Second, an alternative is to use a fixedradius neighborhood instead of a fix number of neighbors. As pointed out in [thomas2019KPConv], the resulting features would be more related to geometry and less to sampling. However, the actual code optimization to speed up computation such as batch training would be inapplicable due to a variable number of neighbors in a batch.
Input features Another perspective is to explore the use of precomputed features as inputs. In this study, we only use raw data for network inputs: RGB colors when available, or all features set to 1 otherwise. In the future, we will work on feeding the networks with extra features such as normals or curvatures.
Network architecture Finally, we proposed two networks architectures that are widely inspired from computer vision models. It would be interesting to explore further variations of network architectures.
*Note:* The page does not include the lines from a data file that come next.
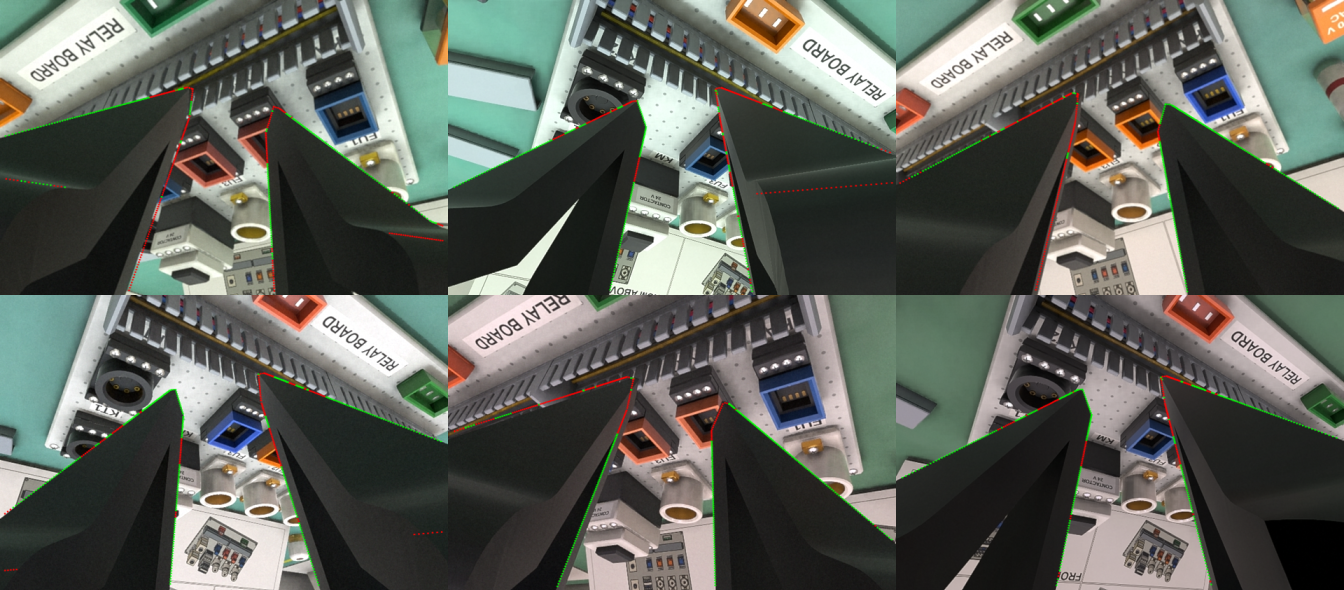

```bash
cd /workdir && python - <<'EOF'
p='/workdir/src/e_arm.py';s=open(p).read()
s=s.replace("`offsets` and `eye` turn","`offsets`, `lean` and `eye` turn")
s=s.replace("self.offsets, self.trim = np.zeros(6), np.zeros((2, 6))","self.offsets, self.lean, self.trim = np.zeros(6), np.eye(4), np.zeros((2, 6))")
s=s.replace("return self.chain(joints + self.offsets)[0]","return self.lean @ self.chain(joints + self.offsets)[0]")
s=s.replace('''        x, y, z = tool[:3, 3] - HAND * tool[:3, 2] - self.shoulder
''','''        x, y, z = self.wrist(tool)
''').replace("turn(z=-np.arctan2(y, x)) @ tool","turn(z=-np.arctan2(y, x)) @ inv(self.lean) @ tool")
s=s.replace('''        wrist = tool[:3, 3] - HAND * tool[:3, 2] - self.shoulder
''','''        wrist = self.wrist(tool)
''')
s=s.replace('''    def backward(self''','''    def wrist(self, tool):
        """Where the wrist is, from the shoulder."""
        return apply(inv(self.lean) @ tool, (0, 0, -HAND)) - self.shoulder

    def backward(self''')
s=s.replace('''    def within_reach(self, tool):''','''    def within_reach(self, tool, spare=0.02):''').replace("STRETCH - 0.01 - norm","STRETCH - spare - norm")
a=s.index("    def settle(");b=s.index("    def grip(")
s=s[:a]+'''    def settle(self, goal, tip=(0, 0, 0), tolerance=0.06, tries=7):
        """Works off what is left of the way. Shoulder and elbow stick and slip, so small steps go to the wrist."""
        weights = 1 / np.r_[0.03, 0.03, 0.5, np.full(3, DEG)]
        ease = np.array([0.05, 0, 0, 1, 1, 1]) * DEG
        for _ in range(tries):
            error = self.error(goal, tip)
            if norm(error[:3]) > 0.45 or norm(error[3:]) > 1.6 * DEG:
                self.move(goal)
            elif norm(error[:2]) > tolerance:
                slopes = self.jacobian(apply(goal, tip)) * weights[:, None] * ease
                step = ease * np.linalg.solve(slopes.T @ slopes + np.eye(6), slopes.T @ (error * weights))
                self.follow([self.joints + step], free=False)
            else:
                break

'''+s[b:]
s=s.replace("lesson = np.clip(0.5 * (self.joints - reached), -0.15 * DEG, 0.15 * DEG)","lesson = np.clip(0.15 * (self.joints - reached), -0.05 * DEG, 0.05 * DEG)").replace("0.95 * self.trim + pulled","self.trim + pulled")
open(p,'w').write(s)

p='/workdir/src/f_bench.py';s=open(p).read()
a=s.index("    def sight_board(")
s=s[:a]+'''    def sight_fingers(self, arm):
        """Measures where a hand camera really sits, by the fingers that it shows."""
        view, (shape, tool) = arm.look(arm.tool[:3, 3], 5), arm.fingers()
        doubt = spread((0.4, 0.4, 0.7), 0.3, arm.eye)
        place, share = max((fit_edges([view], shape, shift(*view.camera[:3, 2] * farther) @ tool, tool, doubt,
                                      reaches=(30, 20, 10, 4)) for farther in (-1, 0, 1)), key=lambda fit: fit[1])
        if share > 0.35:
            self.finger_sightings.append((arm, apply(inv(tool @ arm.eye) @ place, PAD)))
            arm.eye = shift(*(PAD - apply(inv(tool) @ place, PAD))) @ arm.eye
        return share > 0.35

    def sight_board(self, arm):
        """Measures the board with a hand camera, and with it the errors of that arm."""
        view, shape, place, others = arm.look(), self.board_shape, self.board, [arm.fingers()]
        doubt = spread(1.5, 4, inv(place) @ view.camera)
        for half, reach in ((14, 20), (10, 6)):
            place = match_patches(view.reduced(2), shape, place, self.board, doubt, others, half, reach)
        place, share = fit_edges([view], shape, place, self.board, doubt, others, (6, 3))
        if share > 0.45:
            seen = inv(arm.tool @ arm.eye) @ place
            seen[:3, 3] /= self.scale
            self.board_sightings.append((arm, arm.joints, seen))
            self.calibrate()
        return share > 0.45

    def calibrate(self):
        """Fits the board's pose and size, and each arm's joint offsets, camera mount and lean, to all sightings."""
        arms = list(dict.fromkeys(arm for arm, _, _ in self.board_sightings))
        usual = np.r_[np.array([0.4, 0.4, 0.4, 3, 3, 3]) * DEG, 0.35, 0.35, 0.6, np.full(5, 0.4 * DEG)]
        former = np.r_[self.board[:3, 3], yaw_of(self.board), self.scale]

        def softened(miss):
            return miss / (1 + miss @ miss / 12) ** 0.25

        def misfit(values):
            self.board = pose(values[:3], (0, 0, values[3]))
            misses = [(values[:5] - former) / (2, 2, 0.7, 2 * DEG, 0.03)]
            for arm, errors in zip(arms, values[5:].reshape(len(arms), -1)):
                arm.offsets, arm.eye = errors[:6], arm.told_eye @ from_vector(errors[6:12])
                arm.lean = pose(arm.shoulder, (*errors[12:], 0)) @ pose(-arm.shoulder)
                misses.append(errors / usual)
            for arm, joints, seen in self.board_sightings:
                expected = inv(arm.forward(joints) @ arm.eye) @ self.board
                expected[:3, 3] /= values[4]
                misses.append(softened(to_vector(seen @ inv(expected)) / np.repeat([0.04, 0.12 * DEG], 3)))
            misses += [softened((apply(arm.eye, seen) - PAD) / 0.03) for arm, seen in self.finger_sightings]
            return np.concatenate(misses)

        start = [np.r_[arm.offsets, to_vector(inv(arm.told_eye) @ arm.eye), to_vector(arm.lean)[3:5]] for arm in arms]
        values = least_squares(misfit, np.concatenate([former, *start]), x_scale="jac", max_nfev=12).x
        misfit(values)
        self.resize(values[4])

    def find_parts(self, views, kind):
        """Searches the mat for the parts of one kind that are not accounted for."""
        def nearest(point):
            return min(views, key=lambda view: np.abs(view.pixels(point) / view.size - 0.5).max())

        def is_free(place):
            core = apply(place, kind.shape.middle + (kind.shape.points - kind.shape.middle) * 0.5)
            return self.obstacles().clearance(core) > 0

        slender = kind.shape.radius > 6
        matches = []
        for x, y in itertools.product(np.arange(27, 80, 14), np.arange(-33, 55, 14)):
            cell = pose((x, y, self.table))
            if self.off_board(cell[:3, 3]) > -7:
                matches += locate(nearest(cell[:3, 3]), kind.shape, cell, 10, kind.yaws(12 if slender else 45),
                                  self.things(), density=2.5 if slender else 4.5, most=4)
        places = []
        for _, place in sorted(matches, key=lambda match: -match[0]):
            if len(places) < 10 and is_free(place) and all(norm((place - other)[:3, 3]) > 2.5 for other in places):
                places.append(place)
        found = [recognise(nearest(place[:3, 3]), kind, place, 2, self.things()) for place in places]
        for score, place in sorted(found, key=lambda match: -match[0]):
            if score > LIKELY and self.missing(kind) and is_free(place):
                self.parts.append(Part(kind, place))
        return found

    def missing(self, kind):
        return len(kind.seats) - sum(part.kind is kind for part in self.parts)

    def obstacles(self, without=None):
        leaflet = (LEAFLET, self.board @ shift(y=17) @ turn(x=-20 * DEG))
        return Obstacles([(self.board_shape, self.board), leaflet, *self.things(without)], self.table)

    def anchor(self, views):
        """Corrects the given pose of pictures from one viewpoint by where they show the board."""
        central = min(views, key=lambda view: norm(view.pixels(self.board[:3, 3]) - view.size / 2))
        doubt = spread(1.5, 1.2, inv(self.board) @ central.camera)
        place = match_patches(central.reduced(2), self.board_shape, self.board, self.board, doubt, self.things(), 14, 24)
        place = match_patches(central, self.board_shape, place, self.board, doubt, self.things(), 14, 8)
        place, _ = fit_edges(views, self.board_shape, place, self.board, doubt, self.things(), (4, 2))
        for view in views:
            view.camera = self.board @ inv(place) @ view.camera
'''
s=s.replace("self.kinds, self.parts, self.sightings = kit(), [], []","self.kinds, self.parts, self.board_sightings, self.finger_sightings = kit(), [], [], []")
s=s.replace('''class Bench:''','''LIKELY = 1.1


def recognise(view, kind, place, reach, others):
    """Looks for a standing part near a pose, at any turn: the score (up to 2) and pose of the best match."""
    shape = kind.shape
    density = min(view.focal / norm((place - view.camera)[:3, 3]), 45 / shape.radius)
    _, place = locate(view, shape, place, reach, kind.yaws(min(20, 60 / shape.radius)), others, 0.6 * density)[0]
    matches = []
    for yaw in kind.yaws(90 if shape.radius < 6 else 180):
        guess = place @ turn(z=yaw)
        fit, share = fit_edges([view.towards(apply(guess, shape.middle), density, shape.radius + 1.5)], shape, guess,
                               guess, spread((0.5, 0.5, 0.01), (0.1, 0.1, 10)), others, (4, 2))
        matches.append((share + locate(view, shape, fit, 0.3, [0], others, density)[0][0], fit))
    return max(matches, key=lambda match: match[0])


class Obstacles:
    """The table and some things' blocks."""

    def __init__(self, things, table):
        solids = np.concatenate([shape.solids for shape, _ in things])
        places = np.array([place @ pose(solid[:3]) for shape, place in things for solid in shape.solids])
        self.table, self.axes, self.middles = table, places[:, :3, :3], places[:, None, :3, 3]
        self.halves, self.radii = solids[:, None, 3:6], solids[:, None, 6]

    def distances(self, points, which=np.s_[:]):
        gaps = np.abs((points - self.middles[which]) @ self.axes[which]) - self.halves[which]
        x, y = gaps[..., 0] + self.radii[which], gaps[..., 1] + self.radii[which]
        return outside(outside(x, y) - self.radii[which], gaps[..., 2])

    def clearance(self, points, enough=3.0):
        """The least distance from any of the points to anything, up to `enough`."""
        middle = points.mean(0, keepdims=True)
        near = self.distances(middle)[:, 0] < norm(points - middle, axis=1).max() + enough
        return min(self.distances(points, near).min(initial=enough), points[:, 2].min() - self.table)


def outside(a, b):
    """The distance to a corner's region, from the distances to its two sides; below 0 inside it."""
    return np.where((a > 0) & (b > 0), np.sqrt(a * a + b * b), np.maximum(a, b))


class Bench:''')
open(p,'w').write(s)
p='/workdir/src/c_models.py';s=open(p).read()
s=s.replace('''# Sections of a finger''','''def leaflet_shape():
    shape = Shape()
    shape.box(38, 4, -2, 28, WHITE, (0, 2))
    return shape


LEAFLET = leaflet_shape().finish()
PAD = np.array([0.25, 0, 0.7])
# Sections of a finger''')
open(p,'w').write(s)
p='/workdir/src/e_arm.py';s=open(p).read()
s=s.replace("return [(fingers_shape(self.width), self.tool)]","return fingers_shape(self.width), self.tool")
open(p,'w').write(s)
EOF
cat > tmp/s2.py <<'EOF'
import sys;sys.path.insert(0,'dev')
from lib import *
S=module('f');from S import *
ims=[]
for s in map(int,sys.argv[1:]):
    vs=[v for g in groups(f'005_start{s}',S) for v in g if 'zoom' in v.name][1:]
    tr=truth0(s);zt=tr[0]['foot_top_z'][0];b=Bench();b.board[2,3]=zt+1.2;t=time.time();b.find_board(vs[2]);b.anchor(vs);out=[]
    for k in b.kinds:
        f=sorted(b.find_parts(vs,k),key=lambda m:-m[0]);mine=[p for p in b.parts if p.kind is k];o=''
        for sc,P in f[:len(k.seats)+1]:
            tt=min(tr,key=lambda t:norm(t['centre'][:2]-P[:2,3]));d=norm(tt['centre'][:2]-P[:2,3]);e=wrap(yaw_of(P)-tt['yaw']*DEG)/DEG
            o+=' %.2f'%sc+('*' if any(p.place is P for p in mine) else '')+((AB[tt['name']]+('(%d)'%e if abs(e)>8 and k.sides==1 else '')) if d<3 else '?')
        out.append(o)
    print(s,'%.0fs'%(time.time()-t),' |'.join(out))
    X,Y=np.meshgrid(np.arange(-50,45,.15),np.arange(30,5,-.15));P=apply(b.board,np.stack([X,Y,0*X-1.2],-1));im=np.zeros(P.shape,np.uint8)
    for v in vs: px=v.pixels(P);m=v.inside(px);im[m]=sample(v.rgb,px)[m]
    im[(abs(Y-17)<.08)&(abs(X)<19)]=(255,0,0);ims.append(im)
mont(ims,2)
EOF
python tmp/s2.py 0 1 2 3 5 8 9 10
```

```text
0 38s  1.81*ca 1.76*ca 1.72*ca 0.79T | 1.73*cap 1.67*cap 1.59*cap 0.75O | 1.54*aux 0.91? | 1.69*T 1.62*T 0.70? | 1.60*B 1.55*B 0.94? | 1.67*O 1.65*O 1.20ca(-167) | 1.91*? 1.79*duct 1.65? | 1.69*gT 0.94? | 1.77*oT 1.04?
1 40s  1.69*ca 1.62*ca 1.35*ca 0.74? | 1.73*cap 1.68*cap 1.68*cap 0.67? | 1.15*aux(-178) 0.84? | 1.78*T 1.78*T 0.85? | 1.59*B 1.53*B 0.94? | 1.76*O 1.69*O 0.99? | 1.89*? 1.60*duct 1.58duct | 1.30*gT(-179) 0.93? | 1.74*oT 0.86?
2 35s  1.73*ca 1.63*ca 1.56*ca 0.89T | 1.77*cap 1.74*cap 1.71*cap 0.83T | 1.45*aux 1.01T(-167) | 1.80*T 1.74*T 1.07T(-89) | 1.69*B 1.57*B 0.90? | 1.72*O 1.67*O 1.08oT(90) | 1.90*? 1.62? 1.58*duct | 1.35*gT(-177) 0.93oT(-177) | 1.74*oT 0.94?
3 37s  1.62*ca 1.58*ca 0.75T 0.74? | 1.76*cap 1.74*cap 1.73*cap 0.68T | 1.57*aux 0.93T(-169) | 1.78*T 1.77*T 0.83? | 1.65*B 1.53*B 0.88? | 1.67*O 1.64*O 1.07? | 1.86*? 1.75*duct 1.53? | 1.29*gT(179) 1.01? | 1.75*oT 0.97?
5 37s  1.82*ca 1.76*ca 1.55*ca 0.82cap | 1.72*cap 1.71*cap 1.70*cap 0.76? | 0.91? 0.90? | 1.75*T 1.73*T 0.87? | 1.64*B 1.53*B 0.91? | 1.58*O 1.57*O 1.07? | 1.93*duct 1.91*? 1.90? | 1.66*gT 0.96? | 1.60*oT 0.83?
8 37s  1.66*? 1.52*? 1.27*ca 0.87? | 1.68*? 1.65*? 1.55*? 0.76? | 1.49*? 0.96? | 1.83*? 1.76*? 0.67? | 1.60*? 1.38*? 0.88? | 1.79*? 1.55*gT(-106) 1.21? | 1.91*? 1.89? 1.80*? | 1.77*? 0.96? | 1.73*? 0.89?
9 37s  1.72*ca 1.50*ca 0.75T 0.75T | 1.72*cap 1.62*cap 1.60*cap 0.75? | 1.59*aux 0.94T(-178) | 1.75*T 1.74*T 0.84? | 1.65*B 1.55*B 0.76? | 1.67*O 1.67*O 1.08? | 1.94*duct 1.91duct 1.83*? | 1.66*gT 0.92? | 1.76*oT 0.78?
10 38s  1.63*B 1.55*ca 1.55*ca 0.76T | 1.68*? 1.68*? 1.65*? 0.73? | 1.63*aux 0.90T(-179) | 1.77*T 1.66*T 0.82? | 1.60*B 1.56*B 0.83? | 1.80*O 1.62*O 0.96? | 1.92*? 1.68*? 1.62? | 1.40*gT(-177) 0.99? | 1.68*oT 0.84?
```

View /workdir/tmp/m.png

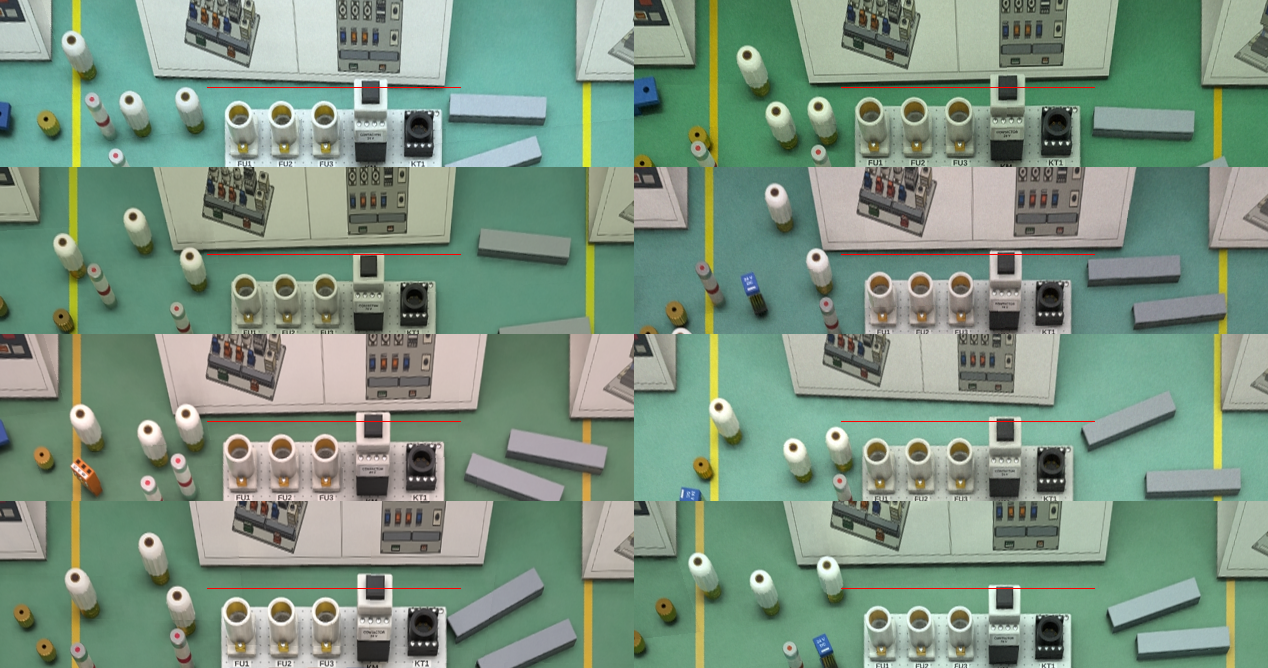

As our formulation generalizes the discrete convolution, it is possible to transpose more CNN architectures, such as residual networks.
9 Conclusion
In this paper, we presented a new CNN framework for point cloud processing. The proposed formulation is a generalization of the discrete convolution for sparse and unstructured data. It is flexible and computationally efficient, which it makes it possible to build various network architectures for classification, part segmentation and largescale semantic segmentation. Through several experiments on various benchmarks, real and simulated, we have shown that our method is efficient and at state of the art.